“No Duh,” say senior developers everywhere.
The article explains that vibe code often is close, but not quite, functional, requiring developers to go in and find where the problems are - resulting in a net slowdown of development rather than productivity gains.
If it wasn’t for all the AI hype that it’s going to do everyone’s job, LLMs would be widely considered an amazing advancement in computer-human interaction and human assistance. They are so much better than using a search engine to parse web forums and stack overflow, but that’s not going to pay for investing hundreds of billions into building them out. My experience is like yours - I use AI chat as a huge information index mainly, and helpful sounding board occasionally, but it isn’t much good beyond that.
The hallucinations (more accurately bullshitting) and the fact they have to get new training data but are discouraging people from engaging in the structures that do so make this highly debatable
I agree that it is certainly debatable.
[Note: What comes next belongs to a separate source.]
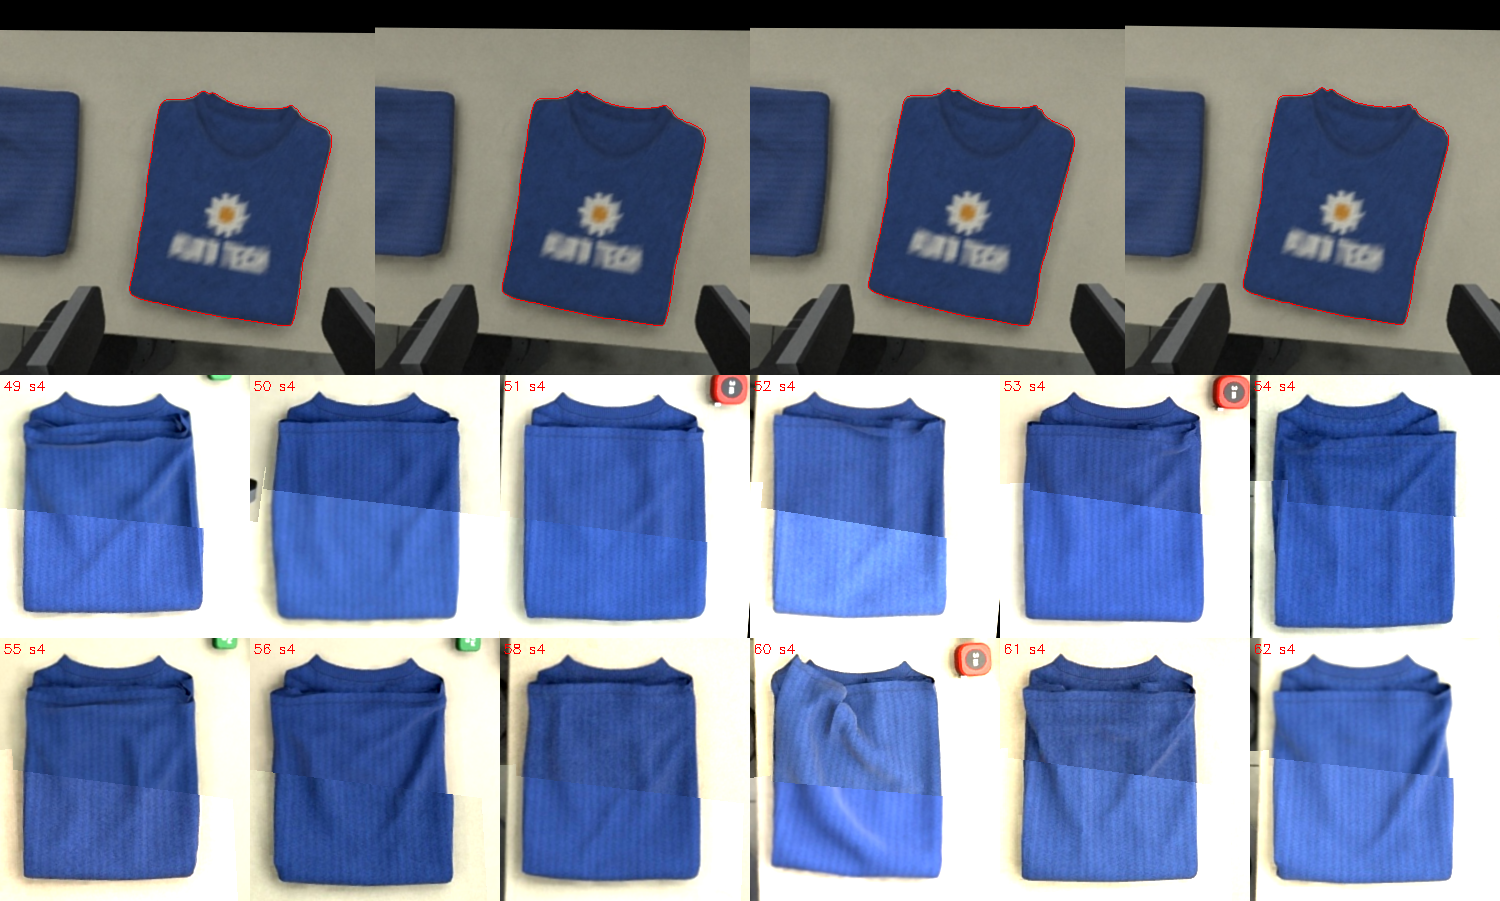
However, my experience has been that information extracted about, say what may cause a strange error message from some R output, has been at least as reliable as random stack overflow posts - however, I get that answer instantly rather than after significant effort with a search engine. It can often find actual links better than a search engine for esoteric problems as well. This, however is merely a relative improvement, and not some world-changing event like AI boosters will claim, and it’s one of the only use-cases where AI provides a clear advantage. Generating broken code isn’t useful to me.